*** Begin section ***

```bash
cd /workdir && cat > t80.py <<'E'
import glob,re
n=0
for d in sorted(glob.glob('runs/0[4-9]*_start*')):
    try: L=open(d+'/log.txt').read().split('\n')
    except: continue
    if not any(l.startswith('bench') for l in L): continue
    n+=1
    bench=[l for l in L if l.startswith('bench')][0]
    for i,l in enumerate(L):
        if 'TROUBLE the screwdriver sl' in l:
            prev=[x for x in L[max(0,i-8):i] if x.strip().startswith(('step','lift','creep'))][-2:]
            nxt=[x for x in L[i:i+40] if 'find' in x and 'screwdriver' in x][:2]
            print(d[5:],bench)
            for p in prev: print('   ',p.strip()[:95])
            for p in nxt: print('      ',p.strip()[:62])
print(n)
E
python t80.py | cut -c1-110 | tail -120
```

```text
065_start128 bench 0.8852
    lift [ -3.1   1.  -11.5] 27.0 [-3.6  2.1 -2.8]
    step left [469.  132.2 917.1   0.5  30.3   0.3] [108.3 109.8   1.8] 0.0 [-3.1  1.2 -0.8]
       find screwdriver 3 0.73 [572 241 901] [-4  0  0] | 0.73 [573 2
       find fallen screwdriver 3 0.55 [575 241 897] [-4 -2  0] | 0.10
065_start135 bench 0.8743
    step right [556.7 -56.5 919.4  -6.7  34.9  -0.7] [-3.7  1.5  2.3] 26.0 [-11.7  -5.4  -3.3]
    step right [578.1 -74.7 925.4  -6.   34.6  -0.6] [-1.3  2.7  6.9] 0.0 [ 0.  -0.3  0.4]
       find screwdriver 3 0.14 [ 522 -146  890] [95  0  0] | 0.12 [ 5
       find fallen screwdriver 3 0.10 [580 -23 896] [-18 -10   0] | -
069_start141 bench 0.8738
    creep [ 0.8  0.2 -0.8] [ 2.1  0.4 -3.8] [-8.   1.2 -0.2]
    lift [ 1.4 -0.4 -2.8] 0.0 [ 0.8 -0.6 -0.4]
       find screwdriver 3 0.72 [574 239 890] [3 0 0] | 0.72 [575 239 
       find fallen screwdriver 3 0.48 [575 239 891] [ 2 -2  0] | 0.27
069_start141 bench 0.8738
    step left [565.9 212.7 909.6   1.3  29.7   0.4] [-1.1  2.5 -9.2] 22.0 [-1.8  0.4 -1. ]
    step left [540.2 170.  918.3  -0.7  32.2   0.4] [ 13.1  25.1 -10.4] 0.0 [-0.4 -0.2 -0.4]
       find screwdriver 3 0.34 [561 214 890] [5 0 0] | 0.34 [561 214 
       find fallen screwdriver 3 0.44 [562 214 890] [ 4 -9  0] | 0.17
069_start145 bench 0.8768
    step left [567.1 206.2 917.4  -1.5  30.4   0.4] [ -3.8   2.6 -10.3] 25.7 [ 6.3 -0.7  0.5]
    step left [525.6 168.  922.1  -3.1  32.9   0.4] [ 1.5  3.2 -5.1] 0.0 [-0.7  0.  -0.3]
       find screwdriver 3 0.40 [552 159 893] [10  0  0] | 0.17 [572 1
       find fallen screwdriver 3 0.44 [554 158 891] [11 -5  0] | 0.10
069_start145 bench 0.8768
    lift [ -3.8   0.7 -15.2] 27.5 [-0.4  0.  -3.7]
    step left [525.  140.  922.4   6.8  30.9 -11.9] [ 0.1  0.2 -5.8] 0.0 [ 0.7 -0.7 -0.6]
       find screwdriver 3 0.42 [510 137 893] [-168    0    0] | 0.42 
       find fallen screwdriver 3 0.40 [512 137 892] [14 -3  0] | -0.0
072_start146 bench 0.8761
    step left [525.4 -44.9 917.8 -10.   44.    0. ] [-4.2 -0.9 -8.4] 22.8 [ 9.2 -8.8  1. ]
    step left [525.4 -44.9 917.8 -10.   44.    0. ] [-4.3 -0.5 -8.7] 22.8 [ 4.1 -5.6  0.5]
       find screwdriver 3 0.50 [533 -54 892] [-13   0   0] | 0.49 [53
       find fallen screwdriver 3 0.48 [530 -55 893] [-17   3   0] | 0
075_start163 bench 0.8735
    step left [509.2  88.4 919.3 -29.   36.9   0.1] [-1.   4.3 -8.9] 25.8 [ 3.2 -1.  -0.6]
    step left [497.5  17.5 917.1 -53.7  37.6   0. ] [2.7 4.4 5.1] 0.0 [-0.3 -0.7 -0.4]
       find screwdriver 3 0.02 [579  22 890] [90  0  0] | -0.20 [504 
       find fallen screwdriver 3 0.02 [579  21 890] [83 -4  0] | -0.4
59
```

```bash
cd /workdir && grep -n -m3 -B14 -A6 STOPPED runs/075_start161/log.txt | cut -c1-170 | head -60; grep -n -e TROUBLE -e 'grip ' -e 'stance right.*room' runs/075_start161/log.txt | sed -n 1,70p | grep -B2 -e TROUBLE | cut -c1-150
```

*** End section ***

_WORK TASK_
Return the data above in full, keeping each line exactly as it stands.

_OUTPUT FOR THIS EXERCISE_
```bash
cd /workdir && cat > t80.py <<'E'
import glob,re
n=0
for d in sorted(glob.glob('runs/0[4-9]*_start*')):
    try: L=open(d+'/log.txt').read().split('\n')
    except: continue
    if not any(l.startswith('bench') for l in L): continue
    n+=1
    bench=[l for l in L if l.startswith('bench')][0]
    for i,l in enumerate(L):
        if 'TROUBLE the screwdriver sl' in l:
            prev=[x for x in L[max(0,i-8):i] if x.strip().startswith(('step','lift','creep'))][-2:]
            nxt=[x for x in L[i:i+40] if 'find' in x and 'screwdriver' in x][:2]
            print(d[5:],bench)
            for p in prev: print('   ',p.strip()[:95])
            for p in nxt: print('      ',p.strip()[:62])
print(n)
E
python t80.py | cut -c1-110 | tail -120
```

```text
065_start128 bench 0.8852
    lift [ -3.1   1.  -11.5] 27.0 [-3.6  2.1 -2.8]
    step left [469.  132.2 917.1   0.5  30.3   0.3] [108.3 109.8   1.8] 0.0 [-3.1  1.2 -0.8]
       find screwdriver 3 0.73 [572 241 901] [-4  0  0] | 0.73 [573 2
       find fallen screwdriver 3 0.55 [575 241 897] [-4 -2  0] | 0.10
065_start135 bench 0.8743
    step right [556.7 -56.5 919.4  -6.7  34.9  -0.7] [-3.7  1.5  2.3] 26.0 [-11.7  -5.4  -3.3]
    step right [578.1 -74.7 925.4  -6.   34.6  -0.6] [-1.3  2.7  6.9] 0.0 [ 0.  -0.3  0.4]
       find screwdriver 3 0.14 [ 522 -146  890] [95  0  0] | 0.12 [ 5
       find fallen screwdriver 3 0.10 [580 -23 896] [-18 -10   0] | -
069_start141 bench 0.8738
    creep [ 0.8  0.2 -0.8] [ 2.1  0.4 -3.8] [-8.   1.2 -0.2]
    lift [ 1.4 -0.4 -2.8] 0.0 [ 0.8 -0.6 -0.4]
       find screwdriver 3 0.72 [574 239 890] [3 0 0] | 0.72 [575 239 
       find fallen screwdriver 3 0.48 [575 239 891] [ 2 -2  0] | 0.27
069_start141 bench 0.8738
    step left [565.9 212.7 909.6   1.3  29.7   0.4] [-1.1  2.5 -9.2] 22.0 [-1.8  0.4 -1. ]
    step left [540.2 170.  918.3  -0.7  32.2   0.4] [ 13.1  25.1 -10.4] 0.0 [-0.4 -0.2 -0.4]
       find screwdriver 3 0.34 [561 214 890] [5 0 0] | 0.34 [561 214 
       find fallen screwdriver 3 0.44 [562 214 890] [ 4 -9  0] | 0.17
069_start145 bench 0.8768
    step left [567.1 206.2 917.4  -1.5  30.4   0.4] [ -3.8   2.6 -10.3] 25.7 [ 6.3 -0.7  0.5]
    step left [525.6 168.  922.1  -3.1  32.9   0.4] [ 1.5  3.2 -5.1] 0.0 [-0.7  0.  -0.3]
       find screwdriver 3 0.40 [552 159 893] [10  0  0] | 0.17 [572 1
       find fallen screwdriver 3 0.44 [554 158 891] [11 -5  0] | 0.10
069_start145 bench 0.8768
    lift [ -3.8   0.7 -15.2] 27.5 [-0.4  0.  -3.7]
    step left [525.  140.  922.4   6.8  30.9 -11.9] [ 0.1  0.2 -5.8] 0.0 [ 0.7 -0.7 -0.6]
       find screwdriver 3 0.42 [510 137 893] [-168    0    0] | 0.42 
       find fallen screwdriver 3 0.40 [512 137 892] [14 -3  0] | -0.0
072_start146 bench 0.8761
    step left [525.4 -44.9 917.8 -10.   44.    0. ] [-4.2 -0.9 -8.4] 22.8 [ 9.2 -8.8  1. ]
    step left [525.4 -44.9 917.8 -10.   44.    0. ] [-4.3 -0.5 -8.7] 22.8 [ 4.1 -5.6  0.5]
       find screwdriver 3 0.50 [533 -54 892] [-13   0   0] | 0.49 [53
       find fallen screwdriver 3 0.48 [530 -55 893] [-17   3   0] | 0
075_start163 bench 0.8735
    step left [509.2  88.4 919.3 -29.   36.9   0.1] [-1.   4.3 -8.9] 25.8 [ 3.2 -1.  -0.6]
    step left [497.5  17.5 917.1 -53.7  37.6   0. ] [2.7 4.4 5.1] 0.0 [-0.3 -0.7 -0.4]
       find screwdriver 3 0.02 [579  22 890] [90  0  0] | -0.20 [504 
       find fallen screwdriver 3 0.02 [579  21 890] [83 -4  0] | -0.4
59
```

```bash
cd /workdir && grep -n -m3 -B14 -A6 STOPPED runs/075_start161/log.txt | cut -c1-170 | head -60; grep -n -e TROUBLE -e 'grip ' -e 'stance right.*room' runs/075_start161/log.txt | sed -n 1,70p | grep -B2 -e TROUBLE | cut -c1-150
```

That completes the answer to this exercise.